Ни теперь, ни тогда не видел я особого смысла в том, как жизнь валит неприятности на человека, их не заслуживающего, а величайшие на свете ослы и мерзавцы существование ведут подолгу безмятежное. Доктора в тот момент я видел ясно, точно стоял рядом с ним в Институте (то есть — Крайцлеровском детском институте на Восточном Бродвее): он уже давно убедился, что детей уложили спать, равно как и раздал последние наставления персоналу касательно вновь прибывших либо особо беспокойных пациентов, и теперь сидит у большого секретера и разбирается с горой бумаг — отчасти по необходимости, отчасти дабы избежать дум о том, что все может в любой миг закончиться. Он и будет сидеть здесь в круге мягкого света от зеленой с золотом лампы «Тиффани», поглаживать усы и крохотную эспаньолку под нижней губой, время от времени потирать увечную левую руку — она, похоже, тревожила его по ночам сильнее, чем в иное время. Но совершенно точно пройдет еще много часов, пока усталость не отразится в его острых черных глазах, и если удастся доктору поспать, то уснет он, уронив длинные черные волосы на бумаги перед собой, и дремать будет урывками.
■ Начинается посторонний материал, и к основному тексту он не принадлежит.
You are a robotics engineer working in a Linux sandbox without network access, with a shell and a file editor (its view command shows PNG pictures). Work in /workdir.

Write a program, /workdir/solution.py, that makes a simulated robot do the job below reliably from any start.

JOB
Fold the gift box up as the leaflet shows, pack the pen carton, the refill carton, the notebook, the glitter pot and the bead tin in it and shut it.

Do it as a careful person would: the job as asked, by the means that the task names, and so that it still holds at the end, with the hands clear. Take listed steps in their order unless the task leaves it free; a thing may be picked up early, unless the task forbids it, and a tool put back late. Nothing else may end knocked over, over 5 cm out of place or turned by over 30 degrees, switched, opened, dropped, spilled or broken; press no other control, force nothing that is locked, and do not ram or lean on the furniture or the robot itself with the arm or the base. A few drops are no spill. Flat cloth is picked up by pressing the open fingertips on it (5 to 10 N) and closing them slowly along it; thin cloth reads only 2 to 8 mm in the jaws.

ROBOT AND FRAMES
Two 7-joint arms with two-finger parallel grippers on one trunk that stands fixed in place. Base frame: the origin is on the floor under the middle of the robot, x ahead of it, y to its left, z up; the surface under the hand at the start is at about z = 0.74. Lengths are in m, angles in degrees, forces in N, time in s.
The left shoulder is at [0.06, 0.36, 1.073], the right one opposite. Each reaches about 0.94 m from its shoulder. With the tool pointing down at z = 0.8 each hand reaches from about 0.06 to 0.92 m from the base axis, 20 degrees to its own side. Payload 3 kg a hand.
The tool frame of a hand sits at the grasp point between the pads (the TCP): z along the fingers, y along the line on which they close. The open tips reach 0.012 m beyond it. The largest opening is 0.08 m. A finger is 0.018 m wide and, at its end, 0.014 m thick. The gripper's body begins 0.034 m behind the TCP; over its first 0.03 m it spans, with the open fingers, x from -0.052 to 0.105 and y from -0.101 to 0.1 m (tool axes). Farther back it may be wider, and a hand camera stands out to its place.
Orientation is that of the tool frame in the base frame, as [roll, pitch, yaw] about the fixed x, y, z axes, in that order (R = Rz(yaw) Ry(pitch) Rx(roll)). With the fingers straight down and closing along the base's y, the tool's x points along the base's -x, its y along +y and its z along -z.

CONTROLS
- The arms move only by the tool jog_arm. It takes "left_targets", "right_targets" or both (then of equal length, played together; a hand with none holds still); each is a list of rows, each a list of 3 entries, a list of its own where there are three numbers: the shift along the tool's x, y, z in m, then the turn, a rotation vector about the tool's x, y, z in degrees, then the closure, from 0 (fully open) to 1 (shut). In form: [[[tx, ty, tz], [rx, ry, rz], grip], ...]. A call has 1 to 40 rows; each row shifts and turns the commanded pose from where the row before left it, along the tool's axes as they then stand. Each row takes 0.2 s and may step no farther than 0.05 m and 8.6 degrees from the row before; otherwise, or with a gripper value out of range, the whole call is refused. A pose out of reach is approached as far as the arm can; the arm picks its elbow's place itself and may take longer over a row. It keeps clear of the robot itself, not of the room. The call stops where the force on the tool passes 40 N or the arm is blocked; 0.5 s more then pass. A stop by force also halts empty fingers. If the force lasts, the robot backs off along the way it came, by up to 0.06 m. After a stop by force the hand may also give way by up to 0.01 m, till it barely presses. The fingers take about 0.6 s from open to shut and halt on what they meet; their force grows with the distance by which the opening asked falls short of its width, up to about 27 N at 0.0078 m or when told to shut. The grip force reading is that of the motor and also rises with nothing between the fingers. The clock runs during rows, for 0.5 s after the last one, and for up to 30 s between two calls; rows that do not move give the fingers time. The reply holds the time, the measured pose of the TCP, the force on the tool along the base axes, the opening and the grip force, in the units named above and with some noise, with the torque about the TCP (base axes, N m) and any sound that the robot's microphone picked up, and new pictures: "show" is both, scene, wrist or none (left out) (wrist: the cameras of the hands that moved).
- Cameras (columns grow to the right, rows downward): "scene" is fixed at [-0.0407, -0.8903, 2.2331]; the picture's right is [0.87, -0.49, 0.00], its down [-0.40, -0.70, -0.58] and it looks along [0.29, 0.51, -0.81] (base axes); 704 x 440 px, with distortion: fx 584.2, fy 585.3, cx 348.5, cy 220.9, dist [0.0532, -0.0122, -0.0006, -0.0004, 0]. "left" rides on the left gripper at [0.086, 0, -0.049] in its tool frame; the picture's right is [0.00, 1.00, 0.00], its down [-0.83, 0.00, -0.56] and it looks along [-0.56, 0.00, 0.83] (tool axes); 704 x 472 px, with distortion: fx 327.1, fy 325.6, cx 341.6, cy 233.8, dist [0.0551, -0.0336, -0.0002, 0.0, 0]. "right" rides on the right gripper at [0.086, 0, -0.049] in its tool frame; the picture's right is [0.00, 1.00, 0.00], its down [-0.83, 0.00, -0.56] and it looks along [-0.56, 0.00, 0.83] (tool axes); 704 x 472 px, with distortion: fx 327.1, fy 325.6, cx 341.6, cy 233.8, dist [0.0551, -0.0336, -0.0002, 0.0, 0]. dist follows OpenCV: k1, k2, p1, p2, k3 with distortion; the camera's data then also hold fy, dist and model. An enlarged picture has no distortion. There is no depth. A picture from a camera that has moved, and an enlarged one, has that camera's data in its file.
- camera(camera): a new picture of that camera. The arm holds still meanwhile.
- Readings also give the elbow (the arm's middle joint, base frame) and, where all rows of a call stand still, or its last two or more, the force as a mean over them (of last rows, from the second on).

Изволите ли видеть, доктору выдался год трагедий и раздоров — начался он, как я уже упоминал, со смерти единственной женщины, которую он любил по-настоящему, а прорвало все необъяснимое самоубийство одного из его юных питомцев в Институте. За этим последним инцидентом последовало судебное разбирательство касательно общего положения дел в Институте, и завершилось оно судебным запретом. Шестьдесят дней доктор не должен и близко подходить к зданию, пока полиция расследует все обстоятельства, и начинались эти шестьдесят дней завтрашним утром; мне по этому поводу есть что сказать, но — в свой черед.
Пока же я лежал и перебирал в уме несчастья доктора Крайцлера, до слуха моего неожиданно долетело, как я уже упоминал, тихое царапанье из-за окна.